November 20 saw the bourgeois press inundated with reports of how companies had to do more to promote black leaders, with the conservative O Estado de S. Paulo —formerly a fierce opponent of affirmative action—calling attention to the fact that none of the presidents of the 100 largest companies traded on the São Paulo stock exchange are black. The CEO of the Brazilian branch of Carrefour, Noel Prioux, made a televised speech on the most watched prime-time program, Globo’s Jornal Nacional, declaring that the murder of João Alberto Freitas was “beyond his comprehension” as a “white and privileged” person.
Signaling a renewed right-wing lurch by the Workers Party (PT), former president Luiz Inácio Lula da Silva declared on Twitter that “racism is the origin of every abyss in this country.”
The latest unemployment figures indicate that 15 percent of Brazilians are out of a job. Brazil is being hit by a second wave of the COVID-19 pandemic without ever coming close to controlling the first, and unemployment will soar even further. More than 170,000 Brazilians have already died, leaving millions with their lives destroyed emotionally and financially. The economic crisis resulting from the pandemic is vastly accelerating the war drive among the imperialist powers, which is itself making necessary brutal austerity and impoverishment the world over.
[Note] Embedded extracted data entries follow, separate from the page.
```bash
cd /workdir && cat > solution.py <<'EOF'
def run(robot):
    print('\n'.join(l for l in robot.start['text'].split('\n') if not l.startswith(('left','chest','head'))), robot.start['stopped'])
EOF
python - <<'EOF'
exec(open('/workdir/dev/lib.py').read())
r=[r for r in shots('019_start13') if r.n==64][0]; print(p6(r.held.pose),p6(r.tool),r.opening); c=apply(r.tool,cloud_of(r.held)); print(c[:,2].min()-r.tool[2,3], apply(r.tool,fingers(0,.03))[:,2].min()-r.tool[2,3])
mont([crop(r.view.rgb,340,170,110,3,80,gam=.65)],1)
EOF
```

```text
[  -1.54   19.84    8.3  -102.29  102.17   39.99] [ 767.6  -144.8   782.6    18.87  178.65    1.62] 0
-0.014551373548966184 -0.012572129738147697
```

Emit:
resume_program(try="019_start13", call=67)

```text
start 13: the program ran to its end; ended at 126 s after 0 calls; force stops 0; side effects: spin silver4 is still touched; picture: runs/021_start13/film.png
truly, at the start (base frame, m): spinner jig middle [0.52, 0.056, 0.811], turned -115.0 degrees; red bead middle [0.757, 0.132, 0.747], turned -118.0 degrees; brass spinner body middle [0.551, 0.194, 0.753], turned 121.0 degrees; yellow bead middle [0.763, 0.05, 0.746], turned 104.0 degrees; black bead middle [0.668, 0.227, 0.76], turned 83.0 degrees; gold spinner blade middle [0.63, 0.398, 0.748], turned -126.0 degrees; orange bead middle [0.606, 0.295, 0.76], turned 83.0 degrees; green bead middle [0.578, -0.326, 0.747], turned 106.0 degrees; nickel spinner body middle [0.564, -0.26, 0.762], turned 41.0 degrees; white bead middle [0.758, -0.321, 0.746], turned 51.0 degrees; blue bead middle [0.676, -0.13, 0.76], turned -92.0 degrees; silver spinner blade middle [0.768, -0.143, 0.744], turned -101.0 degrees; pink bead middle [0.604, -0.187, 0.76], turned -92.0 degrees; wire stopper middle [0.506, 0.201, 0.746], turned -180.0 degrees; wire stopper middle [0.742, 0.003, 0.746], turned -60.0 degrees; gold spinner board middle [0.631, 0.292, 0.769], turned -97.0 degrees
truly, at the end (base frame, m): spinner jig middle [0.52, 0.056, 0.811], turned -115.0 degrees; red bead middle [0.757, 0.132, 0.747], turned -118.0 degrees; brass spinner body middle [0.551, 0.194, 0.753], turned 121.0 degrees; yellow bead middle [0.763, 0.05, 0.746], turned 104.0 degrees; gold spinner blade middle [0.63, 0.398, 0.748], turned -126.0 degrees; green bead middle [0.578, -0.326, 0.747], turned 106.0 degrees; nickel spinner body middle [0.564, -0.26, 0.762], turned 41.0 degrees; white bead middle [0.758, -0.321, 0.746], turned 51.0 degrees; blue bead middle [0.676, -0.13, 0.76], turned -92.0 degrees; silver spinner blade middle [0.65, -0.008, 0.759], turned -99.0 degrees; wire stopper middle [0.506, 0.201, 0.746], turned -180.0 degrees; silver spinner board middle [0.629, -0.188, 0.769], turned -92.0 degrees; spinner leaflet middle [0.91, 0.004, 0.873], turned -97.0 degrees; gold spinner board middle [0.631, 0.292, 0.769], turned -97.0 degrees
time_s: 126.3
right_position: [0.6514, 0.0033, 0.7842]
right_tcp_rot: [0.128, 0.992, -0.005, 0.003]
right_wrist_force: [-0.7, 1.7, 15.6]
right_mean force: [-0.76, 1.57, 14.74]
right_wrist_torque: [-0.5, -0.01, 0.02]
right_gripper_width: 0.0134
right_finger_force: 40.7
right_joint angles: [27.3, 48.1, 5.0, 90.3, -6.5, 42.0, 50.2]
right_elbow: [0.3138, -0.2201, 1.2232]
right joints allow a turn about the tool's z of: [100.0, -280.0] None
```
The horrifying murder of João Alberto Freitas is a sharp exposure of capitalist barbarism. Such crimes, from Brazil, to the US, to France and around the globe, are provoking an ever more militant reaction by the working class internationally. The latest demonstrations in Brazil were without question connected to a much larger movement of millions of workers and youth of every background against police violence, racism, social inequality and the murderous “herd immunity” policy of the ruling class.
In order to fight these conditions, it is necessary that workers build a conscious leadership to confront their source, capitalism, and to unify their struggles against all attempts by both the “democratic” and fascistic factions of the ruling class, along with its pseudo-left servants, to divide workers along national, racial and gender lines. That is the struggle being waged by the International Committee of the Fourth International (ICFI) and its Brazilian supporters in the Socialist Equality Group.